In this op-ed, YAP CEO Jeff Fleischer advocated on behalf of program participants and their families and the NJ YAP teams serving them.
(Update: $3 million of the $9.5 million cut from Family Support Services, the area that funds NJ YAP programs impacted by COVID-19-related budget cuts, was restored to the state’s budget. The state’s Department of Children and Families commissioner will issue Requests for Proposal to determine which providers will receive the $3 million.) 
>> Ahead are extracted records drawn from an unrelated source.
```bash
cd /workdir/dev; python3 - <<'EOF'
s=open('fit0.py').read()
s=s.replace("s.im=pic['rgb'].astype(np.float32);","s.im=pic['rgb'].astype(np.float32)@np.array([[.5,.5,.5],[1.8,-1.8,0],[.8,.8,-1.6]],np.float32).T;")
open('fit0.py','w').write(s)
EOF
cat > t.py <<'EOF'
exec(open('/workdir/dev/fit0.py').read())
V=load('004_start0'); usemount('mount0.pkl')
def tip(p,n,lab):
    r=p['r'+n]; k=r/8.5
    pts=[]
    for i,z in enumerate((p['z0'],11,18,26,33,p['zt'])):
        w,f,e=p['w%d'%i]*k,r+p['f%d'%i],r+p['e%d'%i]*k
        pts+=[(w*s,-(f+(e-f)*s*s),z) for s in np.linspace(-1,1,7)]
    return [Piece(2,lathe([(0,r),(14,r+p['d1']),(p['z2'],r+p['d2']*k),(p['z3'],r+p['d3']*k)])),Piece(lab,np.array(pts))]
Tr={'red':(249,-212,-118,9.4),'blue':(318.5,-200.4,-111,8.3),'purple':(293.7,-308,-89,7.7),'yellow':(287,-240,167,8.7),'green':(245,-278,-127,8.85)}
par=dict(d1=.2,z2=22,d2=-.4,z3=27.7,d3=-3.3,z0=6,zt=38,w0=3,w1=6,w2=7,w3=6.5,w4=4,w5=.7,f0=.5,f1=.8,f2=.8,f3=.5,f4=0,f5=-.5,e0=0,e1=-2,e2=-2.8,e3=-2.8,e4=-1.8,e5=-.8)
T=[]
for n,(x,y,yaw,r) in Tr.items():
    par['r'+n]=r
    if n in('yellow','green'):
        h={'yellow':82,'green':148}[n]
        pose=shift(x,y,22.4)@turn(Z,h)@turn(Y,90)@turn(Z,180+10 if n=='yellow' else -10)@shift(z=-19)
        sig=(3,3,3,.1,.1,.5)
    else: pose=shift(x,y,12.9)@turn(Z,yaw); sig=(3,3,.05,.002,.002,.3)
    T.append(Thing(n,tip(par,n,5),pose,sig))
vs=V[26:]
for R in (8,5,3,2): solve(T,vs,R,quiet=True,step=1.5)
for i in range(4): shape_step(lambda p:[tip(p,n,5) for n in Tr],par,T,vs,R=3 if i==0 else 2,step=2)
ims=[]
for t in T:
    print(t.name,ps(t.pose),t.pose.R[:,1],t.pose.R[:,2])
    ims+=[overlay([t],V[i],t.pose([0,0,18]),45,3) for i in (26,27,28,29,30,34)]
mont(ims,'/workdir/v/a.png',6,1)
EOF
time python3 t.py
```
YAP is discussed as part of the solution in this report about how kids can be saved from gun violence in Chicago.
Challenged with the pandemic, YAP’s programs are having success. YAP Chicago’s Choose to Change work is mentioned in a New York Times report about how COVID-19 has impacted crime reduction programs.
YAP Roanoke and New River Valley Counties Director Chante Smith did a brief radio interview about how YAP works to keep families together and kids out of institutional placements.
Through her art, 15-year-old Kiara, a participant in YAP’s Developmental Disabilities/Autism program, is expressing herself and advocating for others through her art.